Además del drama vivido por los afectados de la diáspora, el primer resultado de las políticas de negación, rechazo y ocultación de los gobiernos interesados y la inusitada incapacidad para hacer frente al problema de las instituciones internacionales, unido a las consecuencias de una tan recalcitrante como agotadora crisis económica a la que no se le ha dado respuestas al conjunto de los ciudadanos, es el resurgimientos de poderosos movimientos xenófobos que parecían desterrados definitivamente tras el holocausto. Tanto es así que en numerosos países europeos ya gozan de una importante presencia parlamentaria y aspiran en lugares tan inverosímiles en otro tiempo como Francia o Holanda a hacerse con el gobierno en un breve espacio de tiempo. Hasta en la mismísima Alemania están desplazando en algunos landers a la CDU de Ángela Merkel. O en Austria han estado a punto de asaltar la presidencia de la república y no digamos ya en el Reino Unido donde el nuevo gobierno de la Sra. May parece estar haciendo suyas las arengas xenófobas del UKIP.
La ciudadanía debe esforzarse por saber más allá del discurso que le ofrece toda una industria mediática al servicio del poder más absoluto, encargada de adormecer a la misma despertando solo de ella sus instintos más primarios. Debe descubrir el cómo y el porqué de un Mar Mediterráneo convertido en un reguero de cadáveres, Oriente Medio en un polvorín constante, África y Sudamérica, a pesar de sus riquezas, en una pesadilla para sus habitantes o Indochina en un paraíso sin escrúpulos para la industria de occidente. Entre otros muchos fenómenos a cual más dantesco que pormenorizarlos haría inabarcable este artículo.

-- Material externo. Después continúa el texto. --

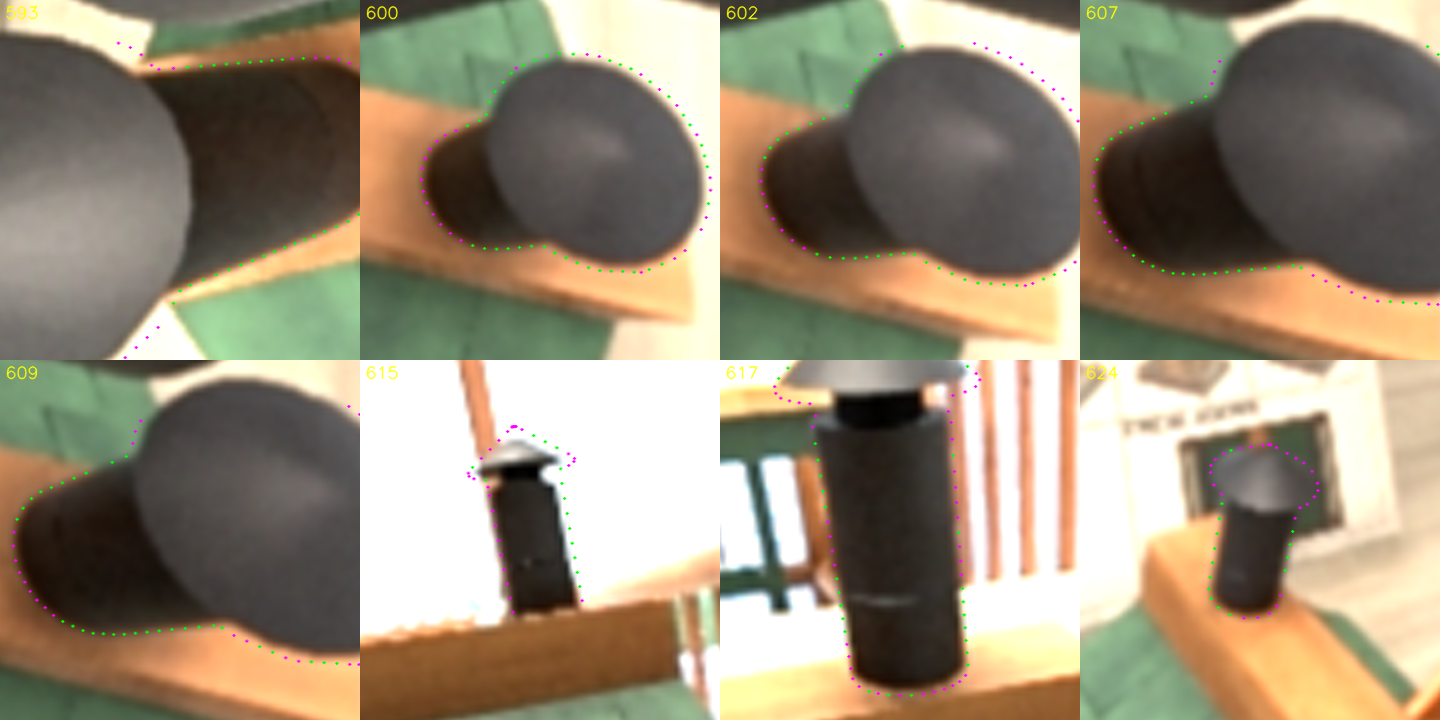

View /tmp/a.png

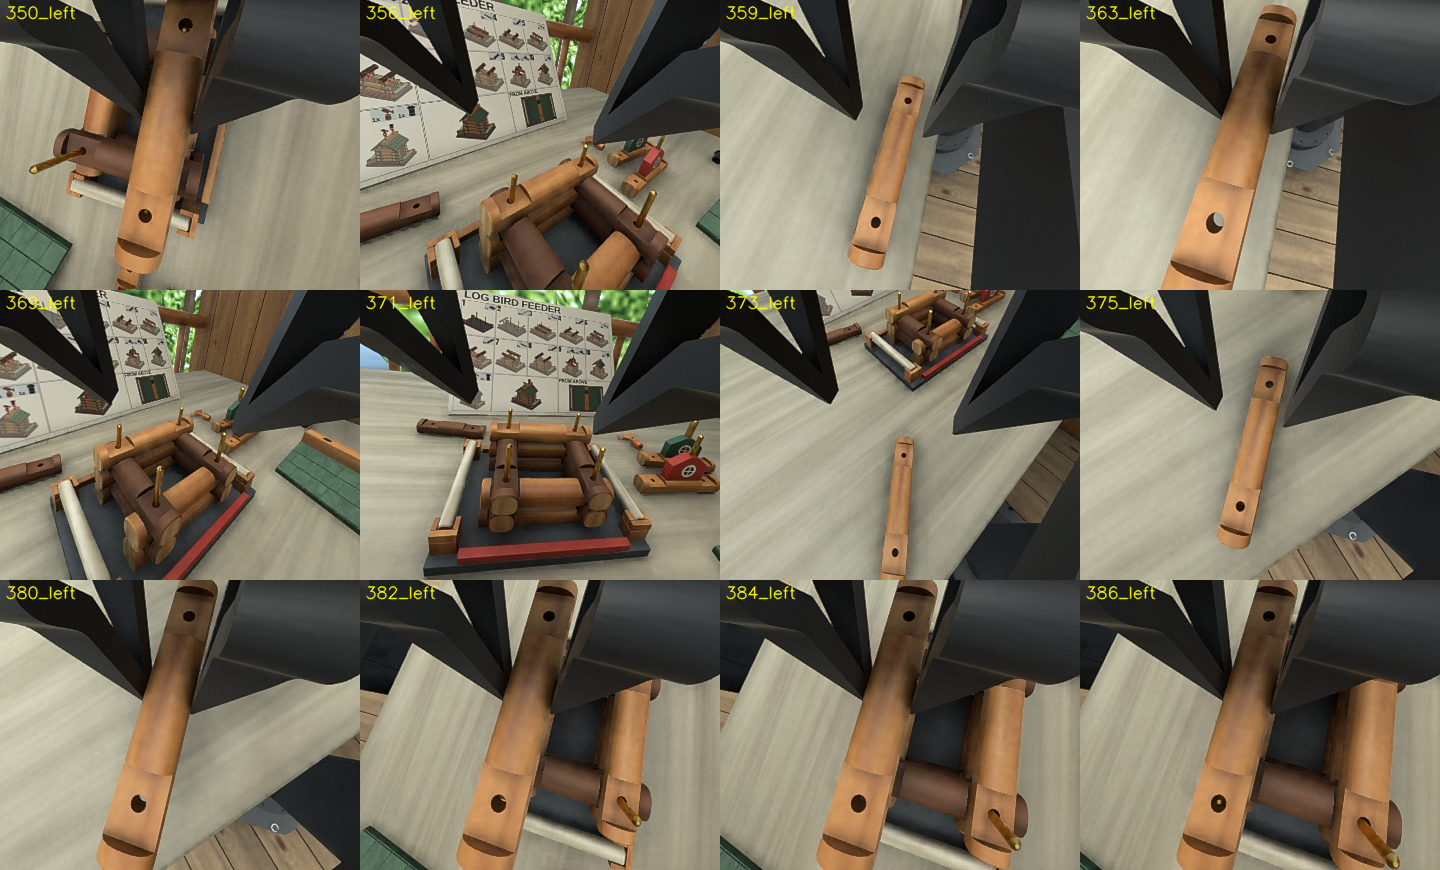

Solo así podremos situar en nuestros más altos puestos de representación política personas más justas y capaces al verdadero servicio de los ciudadanos, por encima de sus intereses personales, los de su partido y de otros intereses espurios. Lo que facilitará, en el mismo orden de cosas, que las instituciones supranacionales tengan verdadera capacidad para construir un mundo mejor para todos. Tarea ardua difícil pero no imposible por cuanto solo se trata de tener la voluntad para ello.
Hace solo unos días caía en mis manos el último libro de ese personaje tan singular que es Miguel Ángel Revilla. Su título: «Ser feliz no es caro», quizá pudiera servir como proposición para solucionar los terribles males de este planeta.